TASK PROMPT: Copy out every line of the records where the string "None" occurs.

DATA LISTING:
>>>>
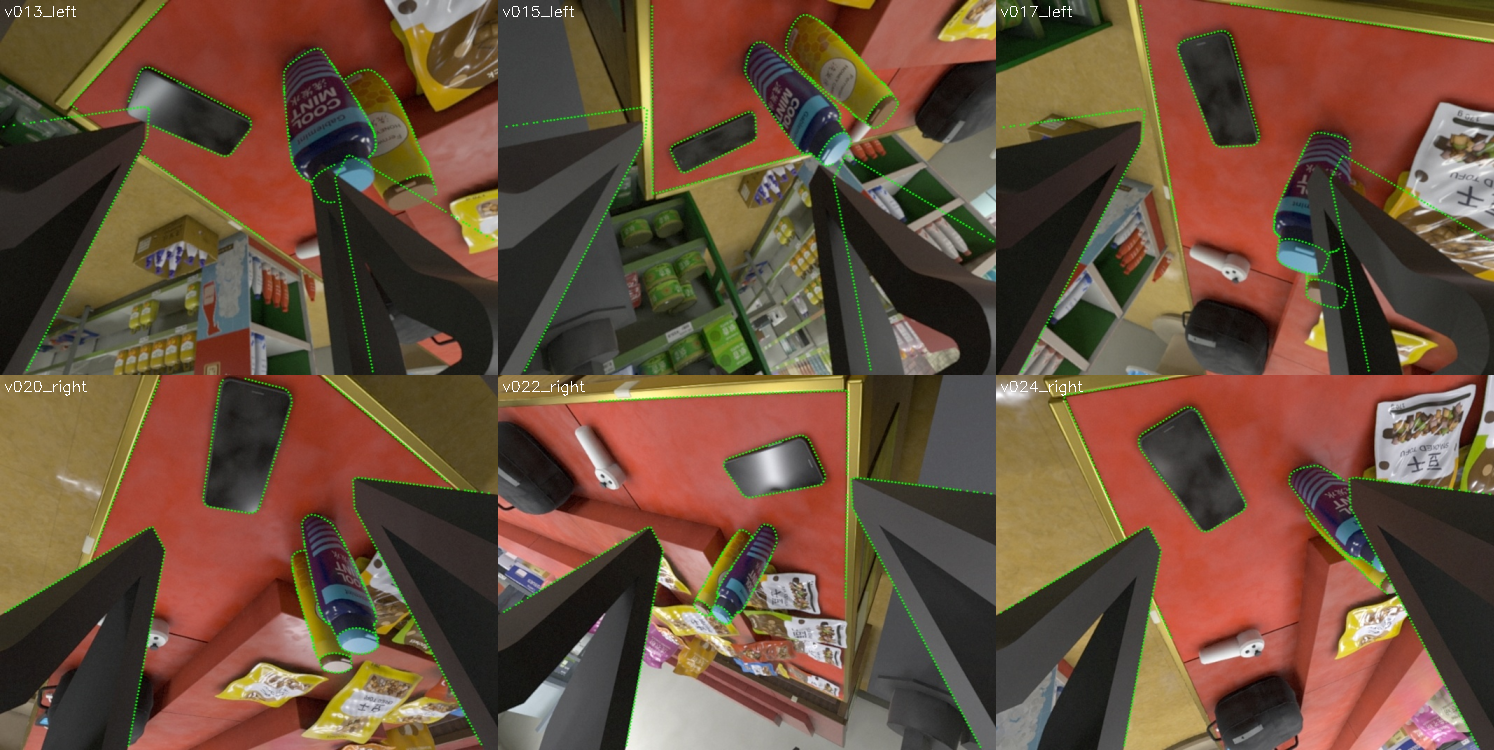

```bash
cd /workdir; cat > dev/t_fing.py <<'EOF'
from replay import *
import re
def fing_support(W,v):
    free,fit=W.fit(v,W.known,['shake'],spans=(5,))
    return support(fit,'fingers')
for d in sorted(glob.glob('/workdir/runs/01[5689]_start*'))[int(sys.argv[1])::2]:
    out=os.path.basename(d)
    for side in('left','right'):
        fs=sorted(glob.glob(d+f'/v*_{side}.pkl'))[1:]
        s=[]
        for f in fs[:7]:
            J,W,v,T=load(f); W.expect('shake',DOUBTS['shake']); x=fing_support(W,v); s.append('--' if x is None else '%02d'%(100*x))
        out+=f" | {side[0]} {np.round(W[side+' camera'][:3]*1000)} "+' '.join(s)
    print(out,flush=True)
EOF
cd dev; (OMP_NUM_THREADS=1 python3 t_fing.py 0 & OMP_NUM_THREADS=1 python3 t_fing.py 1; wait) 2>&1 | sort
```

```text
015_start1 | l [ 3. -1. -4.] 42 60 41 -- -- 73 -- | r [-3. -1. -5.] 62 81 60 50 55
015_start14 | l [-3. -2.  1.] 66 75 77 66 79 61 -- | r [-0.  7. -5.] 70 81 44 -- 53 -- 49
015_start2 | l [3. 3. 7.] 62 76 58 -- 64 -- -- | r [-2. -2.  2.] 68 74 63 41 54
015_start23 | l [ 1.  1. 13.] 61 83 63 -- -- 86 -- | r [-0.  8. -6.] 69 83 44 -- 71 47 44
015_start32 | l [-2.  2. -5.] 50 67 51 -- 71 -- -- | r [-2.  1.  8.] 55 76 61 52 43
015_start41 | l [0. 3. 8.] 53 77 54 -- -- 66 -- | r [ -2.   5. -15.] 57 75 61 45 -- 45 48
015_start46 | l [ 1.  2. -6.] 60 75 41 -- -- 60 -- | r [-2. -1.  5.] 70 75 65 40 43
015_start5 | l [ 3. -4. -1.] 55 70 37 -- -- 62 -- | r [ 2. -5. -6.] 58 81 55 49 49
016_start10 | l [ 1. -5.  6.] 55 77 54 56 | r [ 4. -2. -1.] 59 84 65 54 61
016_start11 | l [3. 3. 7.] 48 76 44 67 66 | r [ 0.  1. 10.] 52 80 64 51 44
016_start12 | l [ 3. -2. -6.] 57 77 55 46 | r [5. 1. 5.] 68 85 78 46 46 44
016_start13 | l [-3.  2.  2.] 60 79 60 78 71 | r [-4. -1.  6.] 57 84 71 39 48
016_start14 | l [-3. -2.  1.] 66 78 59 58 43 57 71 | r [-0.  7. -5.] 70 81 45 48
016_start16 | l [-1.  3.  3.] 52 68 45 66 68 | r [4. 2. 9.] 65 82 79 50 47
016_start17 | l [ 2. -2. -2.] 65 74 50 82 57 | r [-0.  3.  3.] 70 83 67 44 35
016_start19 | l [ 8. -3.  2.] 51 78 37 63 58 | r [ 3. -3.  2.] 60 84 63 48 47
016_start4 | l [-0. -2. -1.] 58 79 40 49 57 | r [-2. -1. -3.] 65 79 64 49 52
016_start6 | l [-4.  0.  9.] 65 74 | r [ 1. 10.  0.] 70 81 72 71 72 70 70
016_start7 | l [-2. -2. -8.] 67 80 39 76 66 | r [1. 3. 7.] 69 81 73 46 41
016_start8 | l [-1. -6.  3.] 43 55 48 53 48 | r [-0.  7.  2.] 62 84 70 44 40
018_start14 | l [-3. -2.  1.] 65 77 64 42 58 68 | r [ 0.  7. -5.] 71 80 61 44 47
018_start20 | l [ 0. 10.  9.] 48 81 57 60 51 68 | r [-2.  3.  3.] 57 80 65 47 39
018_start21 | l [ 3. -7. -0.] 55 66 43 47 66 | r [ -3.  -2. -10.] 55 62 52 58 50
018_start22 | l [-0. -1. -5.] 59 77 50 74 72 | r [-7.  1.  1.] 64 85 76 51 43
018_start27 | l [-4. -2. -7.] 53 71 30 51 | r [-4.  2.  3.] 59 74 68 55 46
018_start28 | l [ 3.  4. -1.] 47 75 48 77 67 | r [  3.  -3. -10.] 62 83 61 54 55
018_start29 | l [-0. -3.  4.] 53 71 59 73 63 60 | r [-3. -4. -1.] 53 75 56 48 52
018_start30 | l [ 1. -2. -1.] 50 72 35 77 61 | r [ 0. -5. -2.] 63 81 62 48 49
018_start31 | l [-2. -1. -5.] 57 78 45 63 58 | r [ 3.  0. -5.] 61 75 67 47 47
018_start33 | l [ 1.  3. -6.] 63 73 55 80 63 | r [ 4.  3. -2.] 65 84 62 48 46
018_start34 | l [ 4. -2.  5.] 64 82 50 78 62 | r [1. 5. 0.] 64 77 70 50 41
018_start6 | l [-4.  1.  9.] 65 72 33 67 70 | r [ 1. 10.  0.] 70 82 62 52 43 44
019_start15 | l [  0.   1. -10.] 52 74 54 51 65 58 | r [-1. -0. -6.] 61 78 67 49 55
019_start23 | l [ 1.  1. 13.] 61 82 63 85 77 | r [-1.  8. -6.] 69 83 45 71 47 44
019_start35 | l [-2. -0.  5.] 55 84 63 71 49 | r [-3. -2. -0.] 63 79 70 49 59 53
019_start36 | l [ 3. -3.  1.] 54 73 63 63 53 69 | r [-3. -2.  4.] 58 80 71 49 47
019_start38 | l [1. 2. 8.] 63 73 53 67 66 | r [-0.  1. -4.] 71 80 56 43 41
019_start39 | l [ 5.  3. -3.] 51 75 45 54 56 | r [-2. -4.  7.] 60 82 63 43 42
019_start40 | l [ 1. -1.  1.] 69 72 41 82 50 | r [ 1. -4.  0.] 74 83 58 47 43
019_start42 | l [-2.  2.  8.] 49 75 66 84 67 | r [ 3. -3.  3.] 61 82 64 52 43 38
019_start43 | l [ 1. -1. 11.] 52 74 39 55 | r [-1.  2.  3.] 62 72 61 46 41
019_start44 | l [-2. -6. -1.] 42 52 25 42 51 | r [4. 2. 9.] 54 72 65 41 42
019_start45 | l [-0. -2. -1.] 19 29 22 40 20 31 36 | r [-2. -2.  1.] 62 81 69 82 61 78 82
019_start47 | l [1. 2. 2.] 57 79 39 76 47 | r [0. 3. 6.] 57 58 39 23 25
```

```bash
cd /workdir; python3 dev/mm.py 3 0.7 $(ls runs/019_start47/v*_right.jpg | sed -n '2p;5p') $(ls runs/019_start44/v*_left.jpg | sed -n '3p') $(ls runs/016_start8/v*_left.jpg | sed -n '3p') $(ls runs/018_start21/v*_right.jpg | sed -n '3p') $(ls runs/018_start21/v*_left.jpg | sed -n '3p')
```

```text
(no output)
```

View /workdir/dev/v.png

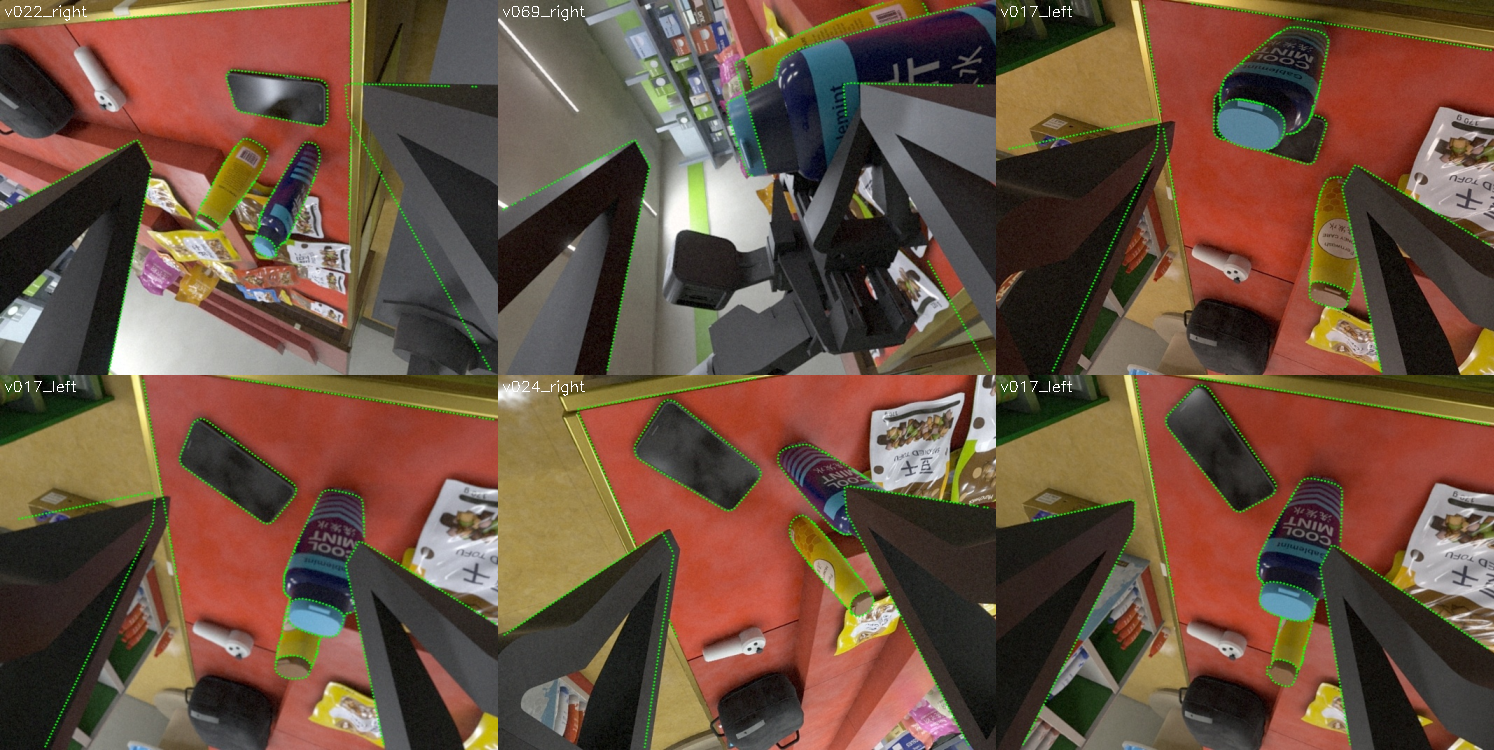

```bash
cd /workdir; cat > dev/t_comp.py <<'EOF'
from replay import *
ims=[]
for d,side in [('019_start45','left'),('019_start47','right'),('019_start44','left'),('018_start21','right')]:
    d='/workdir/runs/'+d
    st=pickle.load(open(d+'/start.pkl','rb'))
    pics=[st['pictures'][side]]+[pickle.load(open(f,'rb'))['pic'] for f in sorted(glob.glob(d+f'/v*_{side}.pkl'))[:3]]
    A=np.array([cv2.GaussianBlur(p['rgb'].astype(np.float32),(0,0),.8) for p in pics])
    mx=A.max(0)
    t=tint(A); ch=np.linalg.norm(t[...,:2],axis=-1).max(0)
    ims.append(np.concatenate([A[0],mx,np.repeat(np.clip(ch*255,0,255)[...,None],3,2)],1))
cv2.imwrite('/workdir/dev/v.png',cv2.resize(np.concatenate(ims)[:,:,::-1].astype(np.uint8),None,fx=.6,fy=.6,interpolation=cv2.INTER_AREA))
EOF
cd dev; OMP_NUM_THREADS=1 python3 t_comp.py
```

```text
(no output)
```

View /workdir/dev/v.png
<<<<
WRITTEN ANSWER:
            J,W,v,T=load(f); W.expect('shake',DOUBTS['shake']); x=fing_support(W,v); s.append('--' if x is None else '%02d'%(100*x))
    ims.append(np.concatenate([A[0],mx,np.repeat(np.clip(ch*255,0,255)[...,None],3,2)],1))
cv2.imwrite('/workdir/dev/v.png',cv2.resize(np.concatenate(ims)[:,:,::-1].astype(np.uint8),None,fx=.6,fy=.6,interpolation=cv2.INTER_AREA))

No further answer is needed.